In Scorseses "Taxi Driver" fährt ein Vietnam-Veteran nachts
durch New York, weil er unter Schlaflosigkeit leidet. In sein Tagebuch schreibt
er: "Ich hoffe, eines Tages wird ein großer Regen diesen ganzen Abschaum von der
Straße spülen." Und irgendwann läuft er Amok. Auch Thomas A. ist jahrelang Taxi
gefahren. Zuvor, in den 1970er-Jahren, kämpfte er als Söldner in Rhodesien und
in Südamerika. Und auch er lief Amok.
Am Dienstag vorige Woche betrat Thomas A. zusammen mit seiner
Freundin die Kanzlei des Rechtsanwalts Hartmut Nickel im rheinischen Overath. Er
habe einen Termin, gab er vor. Als die Ehefrau Nickels nachfragte, zog der
45-Jährige eine "Pumpgun" aus seiner Tasche. "Da siehst du, was das für ein
Termin ist", sagte er und drückte ab. Dann erschoss er auch den Anwalt und
dessen Tochter. So zumindest schildern die Ermittler den Tatablauf.
Wer ist Thomas A.? Bekannt ist, dass er vor dem Abitur die
Schule abgebrochen hat, danach bei der Fremdenlegion anheuerte. "Er hat das
Morden gelernt", sagt ein Ermittler. Eine Zeit lang lebte er auf einem alten
Einsiedlerhof im Süden von Overath, bis er Ende der 1990er-Jahre wegen
Mietrückständen in Höhe von 10.000 Euro dort ausziehen musste. In dem
Rechtsstreit vertrat Nickel den Vermieter. Deswegen, so die Staatsanwaltschaft,
habe A. einen "irrsinnigen Zorn" auf den Anwalt gehabt.
Der Verfassungsschutz in NRW hat inzwischen frühere Kontakte
zu dem mutmaßlichen Dreifachmörder bestätigt. Verfassungsschutzchef Hartwig
Möller beteuerte allerdings am Donnerstag, es habe zu keiner Zeit eine
Zusammenarbeit gegeben. Im Oktober 1995 sei A. "umfassend überprüft" worden. Der
Grund: Anfang der 90er-Jahre stieß A. in Köln zur "Deutschen Liga für Volk und
Heimat", einer Rechtsabspaltung der "Republikaner". "Über einen
Taxifahrerkollegen ist er an uns herangetreten und bot sich zu kostenlosen
Botenfahrten an", berichtet Manfred Rouhs, seinerzeit einer der führenden
Funktionäre der rechtsextremistischen Truppe. Immer wieder habe A. über
Waffentypen doziert.
Ende April 1996 sei es zu zwei Treffen gekommen, erklärte
VS-Chef Möller gestern. "Dabei stellte der Verfassungsschutz fest, dass Thomas
A. auf Grund seiner Vergangenheit, seines Charakters und seines Verhaltens nicht
als Gesprächspartner des Verfassungsschutzes taugt", so Möller. Seither habe es
keinen Kontakt mehr zwischen dem Verfassungsschutz und A. gegeben.

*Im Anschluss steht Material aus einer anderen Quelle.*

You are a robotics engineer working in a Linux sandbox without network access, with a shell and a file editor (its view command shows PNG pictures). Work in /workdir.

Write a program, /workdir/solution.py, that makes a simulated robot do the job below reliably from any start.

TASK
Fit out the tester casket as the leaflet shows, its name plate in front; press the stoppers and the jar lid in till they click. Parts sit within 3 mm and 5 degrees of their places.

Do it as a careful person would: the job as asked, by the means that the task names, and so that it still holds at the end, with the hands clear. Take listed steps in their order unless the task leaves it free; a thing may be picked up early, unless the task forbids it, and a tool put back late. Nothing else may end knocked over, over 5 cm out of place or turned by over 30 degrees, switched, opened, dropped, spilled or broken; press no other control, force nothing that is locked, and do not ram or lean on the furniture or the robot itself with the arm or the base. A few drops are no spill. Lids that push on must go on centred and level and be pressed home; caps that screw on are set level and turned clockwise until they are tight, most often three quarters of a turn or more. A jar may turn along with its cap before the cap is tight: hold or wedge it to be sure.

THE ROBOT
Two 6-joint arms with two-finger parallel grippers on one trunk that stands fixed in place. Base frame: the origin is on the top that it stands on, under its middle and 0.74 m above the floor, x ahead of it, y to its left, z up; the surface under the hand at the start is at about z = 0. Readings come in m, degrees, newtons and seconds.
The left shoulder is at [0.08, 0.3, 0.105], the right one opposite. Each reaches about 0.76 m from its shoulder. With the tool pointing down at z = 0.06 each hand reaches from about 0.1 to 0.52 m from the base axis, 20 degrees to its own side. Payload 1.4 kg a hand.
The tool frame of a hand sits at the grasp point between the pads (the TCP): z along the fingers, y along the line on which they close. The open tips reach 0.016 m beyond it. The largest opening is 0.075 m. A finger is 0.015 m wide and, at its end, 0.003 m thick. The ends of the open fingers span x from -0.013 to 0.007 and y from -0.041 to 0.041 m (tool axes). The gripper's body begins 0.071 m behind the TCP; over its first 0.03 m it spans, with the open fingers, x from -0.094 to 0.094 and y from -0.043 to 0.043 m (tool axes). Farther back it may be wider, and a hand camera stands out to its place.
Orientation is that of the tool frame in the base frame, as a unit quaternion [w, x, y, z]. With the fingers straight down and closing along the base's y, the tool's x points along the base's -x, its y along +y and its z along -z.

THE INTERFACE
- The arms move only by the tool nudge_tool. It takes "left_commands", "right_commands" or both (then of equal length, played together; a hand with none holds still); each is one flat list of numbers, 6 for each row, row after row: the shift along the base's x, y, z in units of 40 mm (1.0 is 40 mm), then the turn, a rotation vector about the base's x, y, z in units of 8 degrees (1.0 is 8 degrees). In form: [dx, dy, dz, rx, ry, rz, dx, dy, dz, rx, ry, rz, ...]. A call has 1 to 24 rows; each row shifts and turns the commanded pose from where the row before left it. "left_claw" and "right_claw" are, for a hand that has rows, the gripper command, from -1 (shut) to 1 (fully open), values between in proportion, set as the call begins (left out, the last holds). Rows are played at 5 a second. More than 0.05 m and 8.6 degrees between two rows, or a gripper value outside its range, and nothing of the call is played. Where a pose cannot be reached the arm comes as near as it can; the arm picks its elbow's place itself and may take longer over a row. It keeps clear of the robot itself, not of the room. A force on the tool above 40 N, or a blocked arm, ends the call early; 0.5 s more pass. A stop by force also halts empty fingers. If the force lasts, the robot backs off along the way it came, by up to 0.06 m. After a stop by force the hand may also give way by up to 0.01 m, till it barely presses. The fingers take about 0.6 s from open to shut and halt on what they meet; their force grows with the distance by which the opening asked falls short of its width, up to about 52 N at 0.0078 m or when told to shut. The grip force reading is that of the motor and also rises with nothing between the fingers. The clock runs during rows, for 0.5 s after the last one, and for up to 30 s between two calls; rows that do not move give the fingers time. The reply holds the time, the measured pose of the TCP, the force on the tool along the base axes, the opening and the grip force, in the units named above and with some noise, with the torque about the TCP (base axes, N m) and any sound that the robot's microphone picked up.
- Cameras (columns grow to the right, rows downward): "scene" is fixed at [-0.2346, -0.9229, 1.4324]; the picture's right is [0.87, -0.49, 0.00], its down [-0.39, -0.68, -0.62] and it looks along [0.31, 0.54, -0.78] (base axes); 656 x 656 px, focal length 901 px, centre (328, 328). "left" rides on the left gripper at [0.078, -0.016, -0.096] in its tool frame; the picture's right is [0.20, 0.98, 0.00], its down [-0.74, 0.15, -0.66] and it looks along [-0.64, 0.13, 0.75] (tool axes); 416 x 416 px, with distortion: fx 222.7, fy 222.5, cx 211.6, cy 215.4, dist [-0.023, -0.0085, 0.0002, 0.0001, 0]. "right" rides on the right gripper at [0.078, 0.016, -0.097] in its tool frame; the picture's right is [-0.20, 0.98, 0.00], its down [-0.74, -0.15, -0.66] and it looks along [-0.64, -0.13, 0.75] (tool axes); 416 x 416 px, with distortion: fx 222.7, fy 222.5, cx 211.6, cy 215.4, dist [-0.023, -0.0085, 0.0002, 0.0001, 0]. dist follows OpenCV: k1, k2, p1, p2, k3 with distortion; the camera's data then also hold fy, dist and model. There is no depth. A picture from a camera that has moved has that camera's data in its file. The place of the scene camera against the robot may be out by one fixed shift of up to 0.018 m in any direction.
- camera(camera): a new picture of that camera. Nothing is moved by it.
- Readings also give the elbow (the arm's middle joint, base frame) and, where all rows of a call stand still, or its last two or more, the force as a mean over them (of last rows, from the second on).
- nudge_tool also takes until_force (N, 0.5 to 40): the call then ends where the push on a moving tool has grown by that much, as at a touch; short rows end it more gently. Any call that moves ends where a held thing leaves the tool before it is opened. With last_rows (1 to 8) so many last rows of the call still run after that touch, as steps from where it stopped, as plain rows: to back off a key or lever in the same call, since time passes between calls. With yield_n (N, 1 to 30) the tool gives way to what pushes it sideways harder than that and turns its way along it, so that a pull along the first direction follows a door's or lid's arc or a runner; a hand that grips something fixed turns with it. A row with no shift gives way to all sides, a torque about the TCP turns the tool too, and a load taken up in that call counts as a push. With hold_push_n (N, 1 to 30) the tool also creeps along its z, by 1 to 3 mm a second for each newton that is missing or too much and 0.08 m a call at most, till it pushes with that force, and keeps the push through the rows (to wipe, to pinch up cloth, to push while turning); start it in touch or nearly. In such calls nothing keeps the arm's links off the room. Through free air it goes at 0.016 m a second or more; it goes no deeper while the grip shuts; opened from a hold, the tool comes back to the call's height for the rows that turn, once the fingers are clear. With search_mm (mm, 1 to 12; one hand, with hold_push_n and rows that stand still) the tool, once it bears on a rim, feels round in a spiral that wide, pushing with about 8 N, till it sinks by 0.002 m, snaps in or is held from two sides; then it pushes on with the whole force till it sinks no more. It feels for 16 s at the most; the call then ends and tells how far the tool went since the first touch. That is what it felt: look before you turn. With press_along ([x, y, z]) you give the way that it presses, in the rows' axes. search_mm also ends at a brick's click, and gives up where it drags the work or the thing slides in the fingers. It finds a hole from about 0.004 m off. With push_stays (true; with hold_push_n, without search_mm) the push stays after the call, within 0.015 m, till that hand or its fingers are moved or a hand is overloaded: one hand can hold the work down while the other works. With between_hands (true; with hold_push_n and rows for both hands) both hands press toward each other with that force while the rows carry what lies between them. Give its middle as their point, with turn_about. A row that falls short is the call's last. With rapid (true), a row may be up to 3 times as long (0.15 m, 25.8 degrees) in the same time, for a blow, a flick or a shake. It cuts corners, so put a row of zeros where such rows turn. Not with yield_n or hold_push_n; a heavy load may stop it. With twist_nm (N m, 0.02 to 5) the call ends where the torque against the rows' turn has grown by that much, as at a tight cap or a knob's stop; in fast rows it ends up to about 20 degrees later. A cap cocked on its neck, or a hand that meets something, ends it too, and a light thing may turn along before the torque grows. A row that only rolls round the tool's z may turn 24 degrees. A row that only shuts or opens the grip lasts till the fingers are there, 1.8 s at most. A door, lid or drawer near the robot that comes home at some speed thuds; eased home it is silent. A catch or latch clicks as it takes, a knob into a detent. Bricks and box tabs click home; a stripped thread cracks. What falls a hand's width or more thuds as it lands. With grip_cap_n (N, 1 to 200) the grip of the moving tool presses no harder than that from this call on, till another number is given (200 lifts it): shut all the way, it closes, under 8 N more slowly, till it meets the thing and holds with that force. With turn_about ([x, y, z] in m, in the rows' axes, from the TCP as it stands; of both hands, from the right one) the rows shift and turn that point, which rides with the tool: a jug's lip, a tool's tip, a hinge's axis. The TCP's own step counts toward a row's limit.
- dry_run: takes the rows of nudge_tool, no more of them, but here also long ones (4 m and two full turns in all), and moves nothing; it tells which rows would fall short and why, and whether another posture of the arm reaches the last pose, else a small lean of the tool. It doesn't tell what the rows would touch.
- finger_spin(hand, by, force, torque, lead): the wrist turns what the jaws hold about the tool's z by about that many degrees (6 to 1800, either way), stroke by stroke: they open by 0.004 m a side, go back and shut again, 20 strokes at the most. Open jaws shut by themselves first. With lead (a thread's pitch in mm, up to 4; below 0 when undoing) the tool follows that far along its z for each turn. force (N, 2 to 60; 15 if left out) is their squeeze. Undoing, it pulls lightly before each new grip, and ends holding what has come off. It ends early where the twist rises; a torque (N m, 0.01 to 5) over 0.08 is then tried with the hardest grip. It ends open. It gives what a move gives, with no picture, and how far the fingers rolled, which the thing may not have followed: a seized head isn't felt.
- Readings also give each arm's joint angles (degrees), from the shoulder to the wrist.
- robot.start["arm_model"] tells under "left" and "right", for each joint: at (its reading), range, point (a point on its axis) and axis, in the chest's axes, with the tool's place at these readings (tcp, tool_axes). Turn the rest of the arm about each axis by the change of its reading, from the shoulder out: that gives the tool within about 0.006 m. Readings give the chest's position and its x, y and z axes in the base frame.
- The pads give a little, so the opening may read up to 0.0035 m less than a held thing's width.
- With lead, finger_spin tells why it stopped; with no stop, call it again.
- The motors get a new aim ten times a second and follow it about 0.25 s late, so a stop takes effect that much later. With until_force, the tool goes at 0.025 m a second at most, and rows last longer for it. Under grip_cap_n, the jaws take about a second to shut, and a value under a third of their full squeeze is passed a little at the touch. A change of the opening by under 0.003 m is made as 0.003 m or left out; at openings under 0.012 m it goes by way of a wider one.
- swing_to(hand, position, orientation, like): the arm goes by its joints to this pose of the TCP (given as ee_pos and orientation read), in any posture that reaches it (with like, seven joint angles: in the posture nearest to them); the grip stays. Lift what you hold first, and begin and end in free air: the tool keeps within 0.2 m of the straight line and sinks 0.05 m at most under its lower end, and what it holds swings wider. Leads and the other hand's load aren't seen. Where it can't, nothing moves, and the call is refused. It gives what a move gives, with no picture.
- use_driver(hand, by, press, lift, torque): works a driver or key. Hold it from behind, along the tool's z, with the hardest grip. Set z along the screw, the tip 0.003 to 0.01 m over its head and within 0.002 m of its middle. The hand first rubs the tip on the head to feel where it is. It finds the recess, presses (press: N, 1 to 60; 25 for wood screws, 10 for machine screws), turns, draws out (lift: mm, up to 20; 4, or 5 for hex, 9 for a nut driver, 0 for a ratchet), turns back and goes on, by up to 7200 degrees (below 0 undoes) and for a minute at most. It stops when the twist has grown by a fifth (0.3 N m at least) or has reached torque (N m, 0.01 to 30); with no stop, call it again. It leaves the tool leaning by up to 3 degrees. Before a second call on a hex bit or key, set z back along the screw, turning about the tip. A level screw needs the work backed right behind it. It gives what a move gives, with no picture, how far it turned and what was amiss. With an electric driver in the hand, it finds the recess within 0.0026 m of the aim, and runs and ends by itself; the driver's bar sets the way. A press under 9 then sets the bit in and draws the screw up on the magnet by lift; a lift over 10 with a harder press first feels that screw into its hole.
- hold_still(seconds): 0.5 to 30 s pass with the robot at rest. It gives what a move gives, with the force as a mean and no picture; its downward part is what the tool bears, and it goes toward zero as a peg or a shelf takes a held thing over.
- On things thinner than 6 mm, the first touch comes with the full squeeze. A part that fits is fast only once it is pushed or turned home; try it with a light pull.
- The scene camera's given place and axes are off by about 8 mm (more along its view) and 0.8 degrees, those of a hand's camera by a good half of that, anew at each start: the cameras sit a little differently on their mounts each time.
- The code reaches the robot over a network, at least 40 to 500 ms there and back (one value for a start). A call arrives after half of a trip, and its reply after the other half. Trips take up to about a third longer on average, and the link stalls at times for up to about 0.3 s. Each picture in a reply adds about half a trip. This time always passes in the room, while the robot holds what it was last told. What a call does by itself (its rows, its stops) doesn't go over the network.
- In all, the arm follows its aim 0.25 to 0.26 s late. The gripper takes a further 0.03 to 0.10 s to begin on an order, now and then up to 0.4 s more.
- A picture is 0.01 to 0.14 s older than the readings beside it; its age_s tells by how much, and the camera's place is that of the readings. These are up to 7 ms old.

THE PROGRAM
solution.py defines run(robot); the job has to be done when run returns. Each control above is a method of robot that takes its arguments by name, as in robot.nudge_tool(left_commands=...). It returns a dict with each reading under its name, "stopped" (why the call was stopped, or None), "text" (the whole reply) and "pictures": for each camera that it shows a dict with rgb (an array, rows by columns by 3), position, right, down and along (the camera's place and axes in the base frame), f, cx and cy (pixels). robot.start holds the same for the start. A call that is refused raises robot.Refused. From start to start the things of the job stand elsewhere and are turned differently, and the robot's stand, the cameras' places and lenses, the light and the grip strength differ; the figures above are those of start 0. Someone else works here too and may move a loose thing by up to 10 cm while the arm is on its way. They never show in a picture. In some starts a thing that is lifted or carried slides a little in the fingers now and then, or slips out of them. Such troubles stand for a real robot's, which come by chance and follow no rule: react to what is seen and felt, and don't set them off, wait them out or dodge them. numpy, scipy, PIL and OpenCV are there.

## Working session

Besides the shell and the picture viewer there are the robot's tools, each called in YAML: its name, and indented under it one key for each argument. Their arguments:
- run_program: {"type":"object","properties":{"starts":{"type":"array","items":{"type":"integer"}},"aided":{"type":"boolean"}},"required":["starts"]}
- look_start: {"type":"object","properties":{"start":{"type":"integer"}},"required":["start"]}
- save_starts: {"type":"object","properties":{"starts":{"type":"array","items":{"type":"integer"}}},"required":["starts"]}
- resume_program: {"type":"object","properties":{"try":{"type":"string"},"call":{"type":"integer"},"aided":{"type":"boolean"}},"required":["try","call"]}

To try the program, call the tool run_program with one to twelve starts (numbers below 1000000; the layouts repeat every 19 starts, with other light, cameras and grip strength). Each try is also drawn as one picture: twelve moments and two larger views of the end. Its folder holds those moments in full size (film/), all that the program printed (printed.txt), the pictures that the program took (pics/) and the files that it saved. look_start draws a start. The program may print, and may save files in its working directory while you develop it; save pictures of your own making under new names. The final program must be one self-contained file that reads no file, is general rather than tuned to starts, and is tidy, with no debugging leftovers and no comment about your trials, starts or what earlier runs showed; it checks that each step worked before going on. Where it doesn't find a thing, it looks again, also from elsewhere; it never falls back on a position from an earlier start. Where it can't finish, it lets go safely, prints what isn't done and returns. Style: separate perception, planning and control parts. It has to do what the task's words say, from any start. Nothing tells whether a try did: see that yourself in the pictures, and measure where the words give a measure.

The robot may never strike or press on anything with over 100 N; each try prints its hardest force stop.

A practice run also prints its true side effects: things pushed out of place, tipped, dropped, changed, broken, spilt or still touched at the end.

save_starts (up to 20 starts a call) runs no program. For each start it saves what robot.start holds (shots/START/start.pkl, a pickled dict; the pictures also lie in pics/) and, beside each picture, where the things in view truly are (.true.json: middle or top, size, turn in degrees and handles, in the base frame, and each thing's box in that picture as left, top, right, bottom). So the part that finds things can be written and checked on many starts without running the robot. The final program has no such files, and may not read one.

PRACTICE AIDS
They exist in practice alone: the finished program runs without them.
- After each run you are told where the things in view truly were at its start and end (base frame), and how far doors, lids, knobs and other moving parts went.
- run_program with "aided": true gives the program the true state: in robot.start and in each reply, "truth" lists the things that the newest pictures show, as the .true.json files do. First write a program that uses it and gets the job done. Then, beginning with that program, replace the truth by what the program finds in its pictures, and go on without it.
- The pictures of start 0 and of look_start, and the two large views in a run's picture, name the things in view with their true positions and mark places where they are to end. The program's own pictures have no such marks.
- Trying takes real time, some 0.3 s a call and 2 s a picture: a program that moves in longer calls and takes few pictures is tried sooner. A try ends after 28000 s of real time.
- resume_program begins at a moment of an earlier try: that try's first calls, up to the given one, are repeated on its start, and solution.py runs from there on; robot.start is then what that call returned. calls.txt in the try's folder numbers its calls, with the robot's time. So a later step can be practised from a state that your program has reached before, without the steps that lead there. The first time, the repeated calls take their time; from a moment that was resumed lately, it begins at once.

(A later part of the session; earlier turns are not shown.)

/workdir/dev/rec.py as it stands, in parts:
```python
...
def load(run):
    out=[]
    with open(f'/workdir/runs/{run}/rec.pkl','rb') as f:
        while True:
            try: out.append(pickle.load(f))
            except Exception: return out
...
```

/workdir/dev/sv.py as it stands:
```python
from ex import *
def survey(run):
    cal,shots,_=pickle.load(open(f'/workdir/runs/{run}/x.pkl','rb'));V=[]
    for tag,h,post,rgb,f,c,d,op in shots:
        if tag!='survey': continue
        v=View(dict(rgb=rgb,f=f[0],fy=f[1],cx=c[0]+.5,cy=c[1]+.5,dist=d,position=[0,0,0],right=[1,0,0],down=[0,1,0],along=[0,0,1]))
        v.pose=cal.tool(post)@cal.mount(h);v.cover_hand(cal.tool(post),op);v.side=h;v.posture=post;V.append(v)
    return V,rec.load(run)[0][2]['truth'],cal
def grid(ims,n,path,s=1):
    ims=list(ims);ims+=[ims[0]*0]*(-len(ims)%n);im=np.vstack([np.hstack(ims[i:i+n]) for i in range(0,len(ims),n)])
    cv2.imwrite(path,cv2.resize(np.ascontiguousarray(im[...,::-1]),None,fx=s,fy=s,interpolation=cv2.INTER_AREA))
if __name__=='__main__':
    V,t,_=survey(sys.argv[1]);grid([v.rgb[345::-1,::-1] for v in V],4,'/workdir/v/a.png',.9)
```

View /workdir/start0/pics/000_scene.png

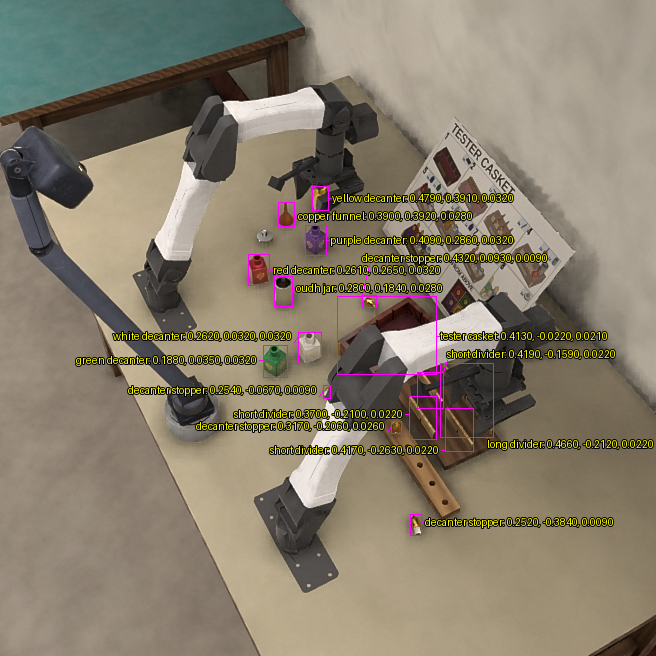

Im Herbst 1994 kandidiert A. bei der Kommunalwahl im Kölner
Stadtbezirk Nippes für die "Deutsche Liga". In dieser Zeit habe er dann auch
Rouhs eine Pistole samt scharfer Munition "unter die Nase" gehalten. Damit
dieser sich vor vermeintlichen antifaschistischen Überfallen schützen könne.
Rouhs will ein Manöver des Staatsschutzes hinter dem Angebot vermutet und die
Waffenannahme abgelehnt haben. Angetrunken habe Thomas A. sich ihm gegenüber als
V-Mann des Verfassungsschutzes geoutet, erzählt Rouhs. Daraufhin habe er jede
Verbindung zu A. abgebrochen.
Mit seiner 19-jährigen Freundin Jennifer D. war A. erst seit
einem Monat zusammen. Für ihren Vater war A. nicht mehr als ein "Spinner" und
"Schaumschläger". Er nahm ihn nicht ernst. Auch nicht, als A. zu ihm sagte: "Der
Kampf hat längst begonnen."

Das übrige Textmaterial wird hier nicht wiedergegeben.